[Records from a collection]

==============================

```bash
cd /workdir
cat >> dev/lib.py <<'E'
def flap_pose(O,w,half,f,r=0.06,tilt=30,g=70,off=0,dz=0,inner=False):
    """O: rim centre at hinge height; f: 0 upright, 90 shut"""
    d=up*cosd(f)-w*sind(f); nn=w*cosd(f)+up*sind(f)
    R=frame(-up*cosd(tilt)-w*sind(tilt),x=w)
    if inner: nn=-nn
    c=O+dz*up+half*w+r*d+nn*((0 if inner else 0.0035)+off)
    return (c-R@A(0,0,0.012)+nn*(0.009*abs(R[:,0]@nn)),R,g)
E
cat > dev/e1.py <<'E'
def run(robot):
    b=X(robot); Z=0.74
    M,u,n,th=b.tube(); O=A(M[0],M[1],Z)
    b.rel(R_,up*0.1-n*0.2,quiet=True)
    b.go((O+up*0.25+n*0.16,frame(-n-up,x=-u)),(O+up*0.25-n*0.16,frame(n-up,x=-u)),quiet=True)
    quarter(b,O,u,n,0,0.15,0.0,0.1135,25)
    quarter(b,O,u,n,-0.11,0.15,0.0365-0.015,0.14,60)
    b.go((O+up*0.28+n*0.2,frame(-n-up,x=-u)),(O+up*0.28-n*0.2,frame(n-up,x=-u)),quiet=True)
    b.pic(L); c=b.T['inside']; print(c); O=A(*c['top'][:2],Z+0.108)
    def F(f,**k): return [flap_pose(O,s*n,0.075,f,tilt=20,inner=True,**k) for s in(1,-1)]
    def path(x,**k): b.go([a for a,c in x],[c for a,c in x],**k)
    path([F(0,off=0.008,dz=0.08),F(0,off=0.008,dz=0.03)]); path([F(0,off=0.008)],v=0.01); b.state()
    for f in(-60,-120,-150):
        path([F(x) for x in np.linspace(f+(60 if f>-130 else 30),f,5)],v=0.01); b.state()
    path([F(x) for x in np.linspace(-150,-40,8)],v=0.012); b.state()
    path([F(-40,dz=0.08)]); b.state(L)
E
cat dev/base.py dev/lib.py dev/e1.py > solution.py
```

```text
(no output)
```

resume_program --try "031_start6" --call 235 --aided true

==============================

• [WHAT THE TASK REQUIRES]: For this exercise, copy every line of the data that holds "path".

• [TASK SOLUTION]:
    def path(x,**k): b.go([a for a,c in x],[c for a,c in x],**k)
    path([F(0,off=0.008,dz=0.08),F(0,off=0.008,dz=0.03)]); path([F(0,off=0.008)],v=0.01); b.state()
        path([F(x) for x in np.linspace(f+(60 if f>-130 else 30),f,5)],v=0.01); b.state()
    path([F(x) for x in np.linspace(-150,-40,8)],v=0.012); b.state()
    path([F(-40,dz=0.08)]); b.state(L)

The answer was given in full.